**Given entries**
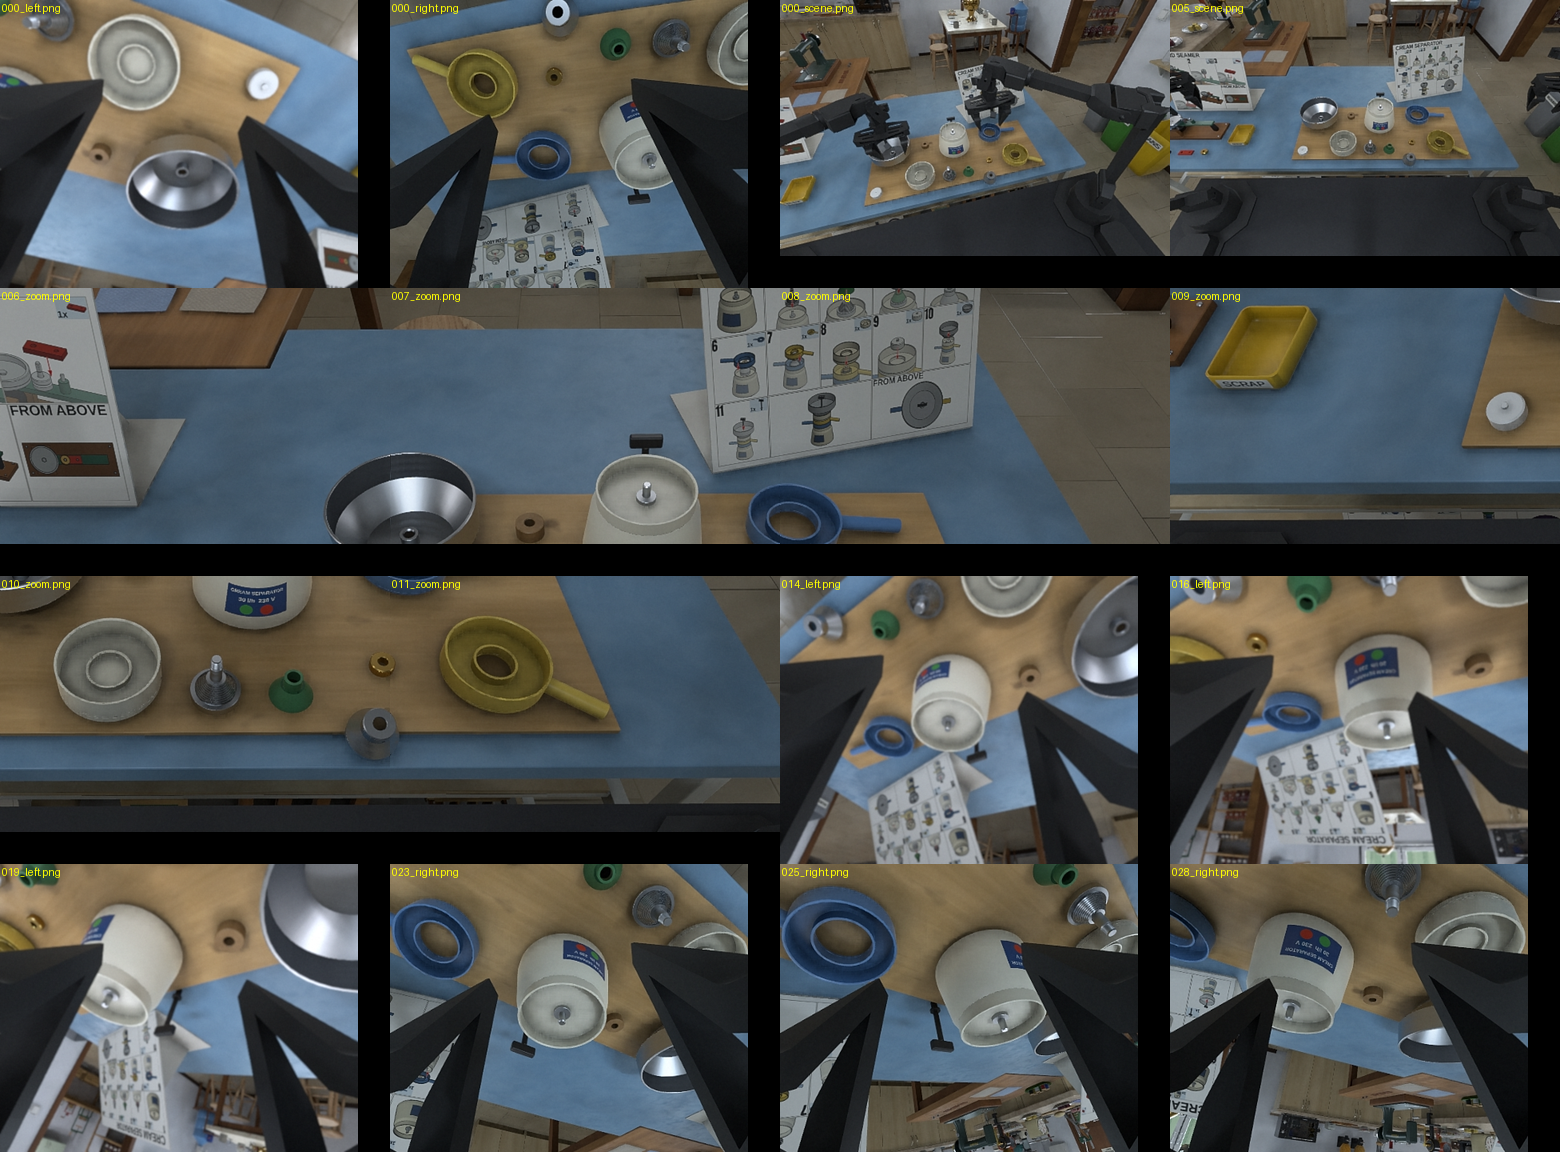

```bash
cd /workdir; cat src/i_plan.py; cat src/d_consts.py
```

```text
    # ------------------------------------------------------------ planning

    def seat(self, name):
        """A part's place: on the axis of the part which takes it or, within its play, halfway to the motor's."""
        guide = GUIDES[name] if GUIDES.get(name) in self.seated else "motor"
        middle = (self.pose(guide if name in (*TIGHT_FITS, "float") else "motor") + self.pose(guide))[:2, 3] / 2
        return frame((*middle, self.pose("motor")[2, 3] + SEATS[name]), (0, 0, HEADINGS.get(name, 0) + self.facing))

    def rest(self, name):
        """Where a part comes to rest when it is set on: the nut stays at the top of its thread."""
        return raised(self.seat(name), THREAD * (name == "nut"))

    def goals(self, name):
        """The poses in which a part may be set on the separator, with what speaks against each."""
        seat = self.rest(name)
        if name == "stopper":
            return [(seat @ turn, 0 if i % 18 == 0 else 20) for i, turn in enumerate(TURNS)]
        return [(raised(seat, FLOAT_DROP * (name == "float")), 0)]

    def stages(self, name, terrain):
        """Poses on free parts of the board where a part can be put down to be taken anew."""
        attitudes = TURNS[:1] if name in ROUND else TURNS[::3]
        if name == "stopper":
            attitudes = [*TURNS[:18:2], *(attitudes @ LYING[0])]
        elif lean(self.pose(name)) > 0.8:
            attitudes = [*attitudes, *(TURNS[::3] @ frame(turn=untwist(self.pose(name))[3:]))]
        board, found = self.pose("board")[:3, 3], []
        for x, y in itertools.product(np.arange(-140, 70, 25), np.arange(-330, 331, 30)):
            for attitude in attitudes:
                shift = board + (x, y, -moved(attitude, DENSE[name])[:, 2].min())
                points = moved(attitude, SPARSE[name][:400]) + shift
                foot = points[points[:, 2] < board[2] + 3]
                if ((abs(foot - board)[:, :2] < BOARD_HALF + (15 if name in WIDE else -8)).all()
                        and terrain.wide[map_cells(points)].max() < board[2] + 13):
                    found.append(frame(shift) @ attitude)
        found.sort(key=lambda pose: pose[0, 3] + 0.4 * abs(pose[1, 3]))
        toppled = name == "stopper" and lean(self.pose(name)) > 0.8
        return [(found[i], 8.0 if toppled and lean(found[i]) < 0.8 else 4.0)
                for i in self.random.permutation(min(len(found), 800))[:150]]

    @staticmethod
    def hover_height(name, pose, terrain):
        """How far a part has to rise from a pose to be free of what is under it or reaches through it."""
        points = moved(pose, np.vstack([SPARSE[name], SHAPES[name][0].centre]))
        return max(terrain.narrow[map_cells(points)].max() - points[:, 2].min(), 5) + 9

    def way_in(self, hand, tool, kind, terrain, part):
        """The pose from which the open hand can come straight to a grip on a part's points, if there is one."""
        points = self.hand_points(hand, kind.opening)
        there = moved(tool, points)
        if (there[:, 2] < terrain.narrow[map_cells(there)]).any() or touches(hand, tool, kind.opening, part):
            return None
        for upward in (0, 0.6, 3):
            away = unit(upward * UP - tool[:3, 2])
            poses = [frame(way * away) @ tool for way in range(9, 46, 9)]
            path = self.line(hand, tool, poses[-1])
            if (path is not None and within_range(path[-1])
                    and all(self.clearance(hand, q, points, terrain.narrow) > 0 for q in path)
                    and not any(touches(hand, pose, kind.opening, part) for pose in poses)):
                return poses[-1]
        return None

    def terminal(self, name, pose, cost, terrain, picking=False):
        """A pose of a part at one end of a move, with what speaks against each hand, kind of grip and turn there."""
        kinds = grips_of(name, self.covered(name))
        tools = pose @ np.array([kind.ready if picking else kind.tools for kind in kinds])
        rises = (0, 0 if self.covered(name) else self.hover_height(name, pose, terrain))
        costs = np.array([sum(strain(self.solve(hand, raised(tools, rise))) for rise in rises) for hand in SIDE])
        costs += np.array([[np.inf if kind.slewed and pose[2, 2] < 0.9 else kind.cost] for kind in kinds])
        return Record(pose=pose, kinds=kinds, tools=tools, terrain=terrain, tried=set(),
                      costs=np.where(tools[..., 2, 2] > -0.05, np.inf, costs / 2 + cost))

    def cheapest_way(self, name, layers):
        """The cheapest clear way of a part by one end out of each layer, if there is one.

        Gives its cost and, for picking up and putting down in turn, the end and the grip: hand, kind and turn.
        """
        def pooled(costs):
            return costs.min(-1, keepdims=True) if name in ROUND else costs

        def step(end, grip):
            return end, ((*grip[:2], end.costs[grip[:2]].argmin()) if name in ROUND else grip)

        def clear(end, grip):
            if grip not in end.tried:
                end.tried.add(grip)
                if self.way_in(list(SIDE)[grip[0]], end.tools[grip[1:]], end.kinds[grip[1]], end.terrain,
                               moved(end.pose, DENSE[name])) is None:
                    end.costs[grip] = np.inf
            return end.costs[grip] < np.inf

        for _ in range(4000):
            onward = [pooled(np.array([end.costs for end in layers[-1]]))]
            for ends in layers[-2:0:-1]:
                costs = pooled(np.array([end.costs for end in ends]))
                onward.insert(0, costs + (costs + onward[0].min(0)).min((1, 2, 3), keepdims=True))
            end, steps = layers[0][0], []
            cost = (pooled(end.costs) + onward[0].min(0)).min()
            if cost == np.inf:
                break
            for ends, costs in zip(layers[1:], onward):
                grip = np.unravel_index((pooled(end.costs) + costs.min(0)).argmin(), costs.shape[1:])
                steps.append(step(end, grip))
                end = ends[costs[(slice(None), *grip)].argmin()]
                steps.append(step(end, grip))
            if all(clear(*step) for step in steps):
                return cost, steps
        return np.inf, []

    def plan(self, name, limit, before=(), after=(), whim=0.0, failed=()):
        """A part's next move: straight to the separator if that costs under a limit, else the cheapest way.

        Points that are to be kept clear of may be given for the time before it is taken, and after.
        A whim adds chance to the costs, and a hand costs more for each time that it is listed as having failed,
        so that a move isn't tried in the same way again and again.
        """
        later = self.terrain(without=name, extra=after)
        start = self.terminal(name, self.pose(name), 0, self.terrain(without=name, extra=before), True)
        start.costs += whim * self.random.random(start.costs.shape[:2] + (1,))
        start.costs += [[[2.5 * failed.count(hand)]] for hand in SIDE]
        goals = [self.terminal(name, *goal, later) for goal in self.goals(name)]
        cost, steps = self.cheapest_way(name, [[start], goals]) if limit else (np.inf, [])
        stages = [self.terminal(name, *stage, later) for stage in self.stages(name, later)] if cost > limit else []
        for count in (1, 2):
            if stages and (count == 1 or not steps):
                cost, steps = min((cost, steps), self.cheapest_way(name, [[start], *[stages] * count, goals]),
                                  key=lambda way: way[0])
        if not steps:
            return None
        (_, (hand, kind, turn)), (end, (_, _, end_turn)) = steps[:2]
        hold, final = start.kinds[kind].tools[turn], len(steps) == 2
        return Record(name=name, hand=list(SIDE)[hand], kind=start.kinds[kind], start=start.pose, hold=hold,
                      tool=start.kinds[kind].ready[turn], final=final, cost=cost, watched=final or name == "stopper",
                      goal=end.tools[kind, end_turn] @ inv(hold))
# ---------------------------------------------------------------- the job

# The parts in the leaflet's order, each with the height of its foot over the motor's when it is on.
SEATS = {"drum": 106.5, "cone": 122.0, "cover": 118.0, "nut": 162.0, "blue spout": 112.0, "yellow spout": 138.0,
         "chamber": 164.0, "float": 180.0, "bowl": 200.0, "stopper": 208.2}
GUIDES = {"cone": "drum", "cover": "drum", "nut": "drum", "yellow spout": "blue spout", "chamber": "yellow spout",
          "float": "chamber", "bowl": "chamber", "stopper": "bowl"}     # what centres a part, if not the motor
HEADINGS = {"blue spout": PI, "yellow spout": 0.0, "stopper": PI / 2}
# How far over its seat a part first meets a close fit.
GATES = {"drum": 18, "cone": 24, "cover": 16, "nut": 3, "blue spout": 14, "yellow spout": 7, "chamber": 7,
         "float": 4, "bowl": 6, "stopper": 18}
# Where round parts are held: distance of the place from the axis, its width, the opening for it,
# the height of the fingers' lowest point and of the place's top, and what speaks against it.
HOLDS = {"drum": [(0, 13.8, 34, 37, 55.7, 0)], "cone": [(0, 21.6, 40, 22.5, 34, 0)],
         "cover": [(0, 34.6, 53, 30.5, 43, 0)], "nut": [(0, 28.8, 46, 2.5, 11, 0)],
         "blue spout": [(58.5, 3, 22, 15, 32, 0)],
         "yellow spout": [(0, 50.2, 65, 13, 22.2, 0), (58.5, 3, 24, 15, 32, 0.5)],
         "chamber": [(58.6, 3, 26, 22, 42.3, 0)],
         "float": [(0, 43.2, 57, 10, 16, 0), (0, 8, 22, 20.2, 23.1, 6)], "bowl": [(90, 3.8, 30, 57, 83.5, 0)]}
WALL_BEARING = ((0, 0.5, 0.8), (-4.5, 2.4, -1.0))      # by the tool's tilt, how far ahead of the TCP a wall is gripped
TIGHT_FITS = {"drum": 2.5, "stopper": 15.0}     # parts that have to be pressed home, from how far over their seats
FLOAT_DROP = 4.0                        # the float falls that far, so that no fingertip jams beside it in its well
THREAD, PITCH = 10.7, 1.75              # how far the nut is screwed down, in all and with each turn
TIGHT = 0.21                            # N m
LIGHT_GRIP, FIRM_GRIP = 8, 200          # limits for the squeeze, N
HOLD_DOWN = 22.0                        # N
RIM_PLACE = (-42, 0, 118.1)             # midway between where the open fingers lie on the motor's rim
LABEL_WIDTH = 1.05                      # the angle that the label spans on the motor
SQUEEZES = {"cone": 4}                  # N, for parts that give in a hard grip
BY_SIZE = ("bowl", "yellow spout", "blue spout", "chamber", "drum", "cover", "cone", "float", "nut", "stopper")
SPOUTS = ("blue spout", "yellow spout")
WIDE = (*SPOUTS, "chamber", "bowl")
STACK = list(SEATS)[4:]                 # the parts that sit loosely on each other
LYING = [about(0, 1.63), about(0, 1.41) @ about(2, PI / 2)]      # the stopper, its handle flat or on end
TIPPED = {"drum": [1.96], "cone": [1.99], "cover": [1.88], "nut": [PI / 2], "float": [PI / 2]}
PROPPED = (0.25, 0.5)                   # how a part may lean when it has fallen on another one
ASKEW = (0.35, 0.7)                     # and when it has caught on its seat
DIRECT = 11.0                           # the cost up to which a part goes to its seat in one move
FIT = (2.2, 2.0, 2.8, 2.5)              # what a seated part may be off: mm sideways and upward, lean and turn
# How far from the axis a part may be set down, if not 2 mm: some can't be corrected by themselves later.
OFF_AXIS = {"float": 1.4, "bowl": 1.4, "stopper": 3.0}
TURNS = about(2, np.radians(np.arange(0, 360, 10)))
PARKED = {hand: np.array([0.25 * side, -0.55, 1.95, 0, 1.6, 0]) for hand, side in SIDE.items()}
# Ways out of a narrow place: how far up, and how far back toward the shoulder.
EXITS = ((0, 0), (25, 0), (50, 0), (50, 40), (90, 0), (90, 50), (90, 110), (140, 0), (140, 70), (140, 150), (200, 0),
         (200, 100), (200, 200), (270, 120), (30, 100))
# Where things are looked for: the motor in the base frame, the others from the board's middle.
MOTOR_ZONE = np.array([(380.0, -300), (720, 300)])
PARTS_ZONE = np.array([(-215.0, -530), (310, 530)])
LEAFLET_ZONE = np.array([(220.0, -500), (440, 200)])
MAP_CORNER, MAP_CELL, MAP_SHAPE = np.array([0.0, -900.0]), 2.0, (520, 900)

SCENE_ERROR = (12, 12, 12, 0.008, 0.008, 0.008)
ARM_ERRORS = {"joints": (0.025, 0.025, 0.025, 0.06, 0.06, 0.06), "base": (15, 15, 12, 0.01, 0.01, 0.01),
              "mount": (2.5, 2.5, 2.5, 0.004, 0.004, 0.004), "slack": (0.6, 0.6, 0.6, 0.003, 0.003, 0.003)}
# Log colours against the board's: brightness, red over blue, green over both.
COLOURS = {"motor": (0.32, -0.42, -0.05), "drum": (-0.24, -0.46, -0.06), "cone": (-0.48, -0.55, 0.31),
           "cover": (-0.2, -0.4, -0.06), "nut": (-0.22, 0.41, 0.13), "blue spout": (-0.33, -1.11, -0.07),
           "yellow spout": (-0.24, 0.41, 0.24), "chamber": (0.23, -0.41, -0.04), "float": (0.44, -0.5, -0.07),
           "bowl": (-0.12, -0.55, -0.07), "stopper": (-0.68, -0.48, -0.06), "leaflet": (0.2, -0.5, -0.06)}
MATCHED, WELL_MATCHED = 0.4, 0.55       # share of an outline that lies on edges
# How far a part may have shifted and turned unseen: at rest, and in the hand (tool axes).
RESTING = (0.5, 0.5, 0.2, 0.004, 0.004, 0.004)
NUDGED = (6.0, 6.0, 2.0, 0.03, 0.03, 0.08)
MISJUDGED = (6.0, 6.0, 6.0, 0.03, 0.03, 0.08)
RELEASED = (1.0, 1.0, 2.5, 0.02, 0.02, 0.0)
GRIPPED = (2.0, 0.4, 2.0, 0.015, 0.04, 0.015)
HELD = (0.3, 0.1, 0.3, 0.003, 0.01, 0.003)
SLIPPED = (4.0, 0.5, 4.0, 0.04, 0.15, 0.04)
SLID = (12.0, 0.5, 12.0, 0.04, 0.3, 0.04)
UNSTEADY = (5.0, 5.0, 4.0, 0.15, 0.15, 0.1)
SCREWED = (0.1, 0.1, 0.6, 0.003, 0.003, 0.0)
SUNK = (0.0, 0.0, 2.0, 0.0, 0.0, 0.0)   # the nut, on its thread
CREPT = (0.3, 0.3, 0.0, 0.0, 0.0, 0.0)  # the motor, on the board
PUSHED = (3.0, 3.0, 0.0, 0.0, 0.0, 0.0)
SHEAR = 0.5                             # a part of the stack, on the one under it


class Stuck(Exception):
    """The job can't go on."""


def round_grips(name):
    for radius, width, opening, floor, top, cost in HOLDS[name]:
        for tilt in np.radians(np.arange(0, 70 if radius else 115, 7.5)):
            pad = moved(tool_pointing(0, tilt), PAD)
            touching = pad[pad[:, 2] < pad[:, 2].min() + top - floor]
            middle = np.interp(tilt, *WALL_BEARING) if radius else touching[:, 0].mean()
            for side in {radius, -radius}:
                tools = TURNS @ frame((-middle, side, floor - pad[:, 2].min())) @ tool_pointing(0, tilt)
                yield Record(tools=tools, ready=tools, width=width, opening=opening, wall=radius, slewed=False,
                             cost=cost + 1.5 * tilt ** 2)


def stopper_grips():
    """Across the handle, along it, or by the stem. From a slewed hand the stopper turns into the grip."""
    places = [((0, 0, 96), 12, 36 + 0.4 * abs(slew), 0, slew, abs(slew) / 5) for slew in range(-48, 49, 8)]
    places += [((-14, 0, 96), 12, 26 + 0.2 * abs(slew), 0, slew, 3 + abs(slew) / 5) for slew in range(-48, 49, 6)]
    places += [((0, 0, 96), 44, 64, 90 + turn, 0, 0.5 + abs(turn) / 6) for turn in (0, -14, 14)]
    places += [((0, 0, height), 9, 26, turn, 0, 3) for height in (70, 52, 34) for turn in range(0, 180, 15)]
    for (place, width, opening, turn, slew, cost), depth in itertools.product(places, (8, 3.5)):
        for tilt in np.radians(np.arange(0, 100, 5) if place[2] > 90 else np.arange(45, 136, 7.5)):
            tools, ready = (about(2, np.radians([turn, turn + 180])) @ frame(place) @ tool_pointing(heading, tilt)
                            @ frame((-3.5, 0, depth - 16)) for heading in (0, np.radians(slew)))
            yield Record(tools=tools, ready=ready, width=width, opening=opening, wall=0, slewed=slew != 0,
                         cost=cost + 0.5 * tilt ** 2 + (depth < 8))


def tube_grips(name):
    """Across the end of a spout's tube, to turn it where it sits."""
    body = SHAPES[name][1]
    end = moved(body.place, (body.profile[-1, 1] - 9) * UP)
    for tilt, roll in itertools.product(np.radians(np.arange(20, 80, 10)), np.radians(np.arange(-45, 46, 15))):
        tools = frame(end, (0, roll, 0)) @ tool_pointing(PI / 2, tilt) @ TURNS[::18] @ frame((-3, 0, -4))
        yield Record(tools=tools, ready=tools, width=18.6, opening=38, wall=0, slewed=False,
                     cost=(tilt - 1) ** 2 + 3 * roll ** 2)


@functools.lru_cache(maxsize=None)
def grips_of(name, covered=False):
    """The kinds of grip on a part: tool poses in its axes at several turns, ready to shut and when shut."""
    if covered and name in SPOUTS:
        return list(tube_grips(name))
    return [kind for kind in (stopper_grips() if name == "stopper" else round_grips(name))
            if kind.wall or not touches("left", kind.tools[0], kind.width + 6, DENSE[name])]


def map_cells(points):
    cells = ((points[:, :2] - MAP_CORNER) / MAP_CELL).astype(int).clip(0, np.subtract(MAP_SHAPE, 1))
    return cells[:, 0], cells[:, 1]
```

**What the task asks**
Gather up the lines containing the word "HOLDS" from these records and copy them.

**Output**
HOLDS = {"drum": [(0, 13.8, 34, 37, 55.7, 0)], "cone": [(0, 21.6, 40, 22.5, 34, 0)],
    for radius, width, opening, floor, top, cost in HOLDS[name]:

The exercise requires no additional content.